È doveroso precisare che la riforma non dovrà limitarsi ad aspetti meramente tecnico-procedurali come la porcheria del trojan o il frequente asse pm/media sulle intercettazioni ma va ben aldilà e coinvolge valori costituzionali come certezza della pena, la garanzia di processi che si svolgano in tempi certi per il riconoscimento o meno della presunzione di innocenza così come è diventato centrale anche per una democrazia difficile come la nostra assicurare l’umanità delle carceri.

Su quest’ultimo punto, il riscontro della cronaca: sette minorenni evasi dal carcere minorile dal “Beccaria” di Milano fanno alzare i toni del discorso securitario inducendo l’opinione pubblica a rafforzare l’insano principio del “gettare le chiavi”. Toni forti vengono utilizzati l’evasione di sette minorenni mentre si resta in silenzio assordante per la lunga sequenza di suicidi in carcere che mette in gioco il rispetto della dignità umana.
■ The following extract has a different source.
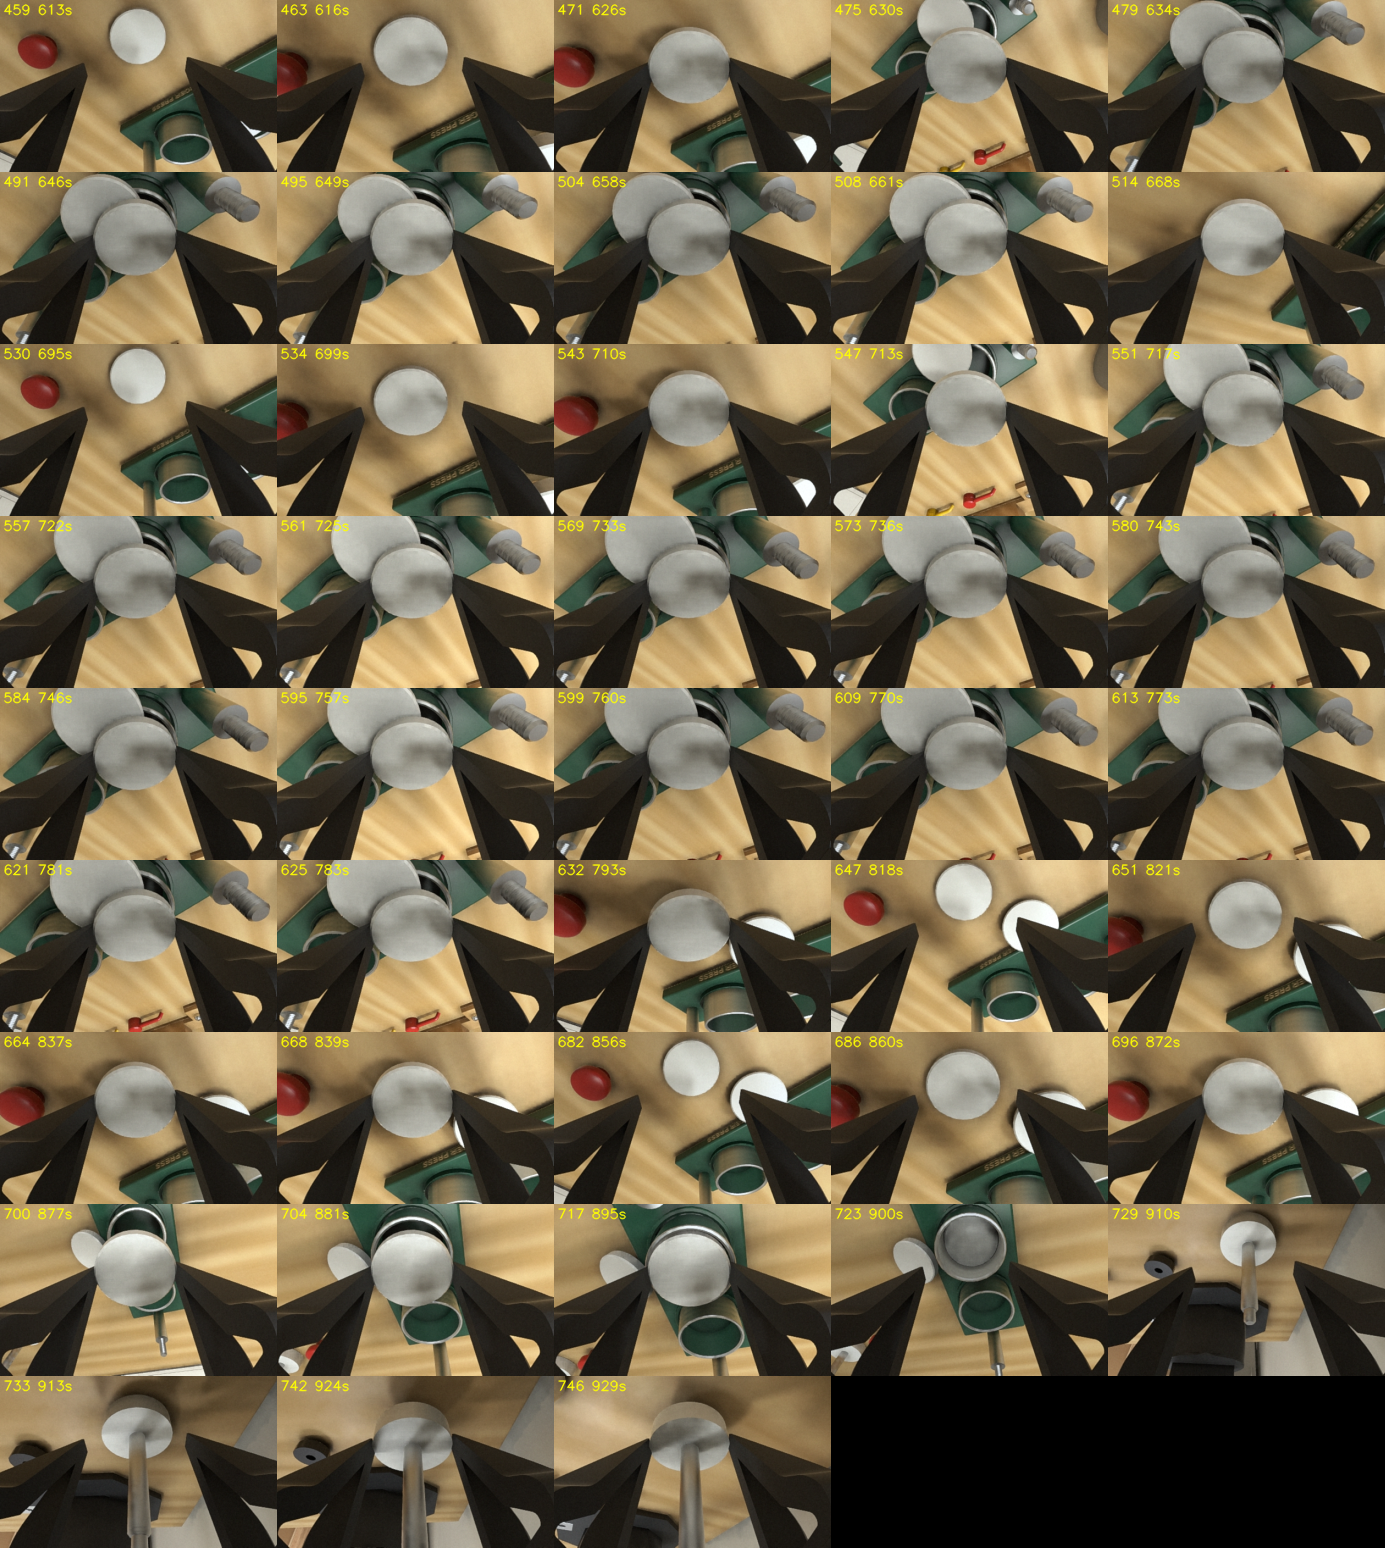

Nei prossimi giorni non ci sarà da aspettare ancora dichiarazioni di intenti dell’attuale ministro di Giustizia. Basta acquistare l’ultimo libro edito da LiberiLibri: 70 pagine di una pubblicazione tutt’altro che enciclopedica ma solo un viaggio storicopolitico che parte dall’ìdea di giustizia per finire ai punti cardini di una impresa riformatrice difficile, non dilazionabile e coraggiosa che assicura Nordio “sicuramente incontrerà mille ostacoli ed opposizioni da parte dei pronipoti dell’Ancien Regime”. Una considerazione veritiera che sicuramente accende il dibattito su una riforma che dal 1994 si trascina nella crisi del paese e fa parte della mai compiuta transizione dalla cosiddetta Prima Repubblica ai tempi moderni.

Entrando nell’ultima settimana dell’anno non resta che augurarsi che l’esecutivo Meloni abbracci i ragionamenti di Nordio riscattando i silenzi ed omissioni del passato.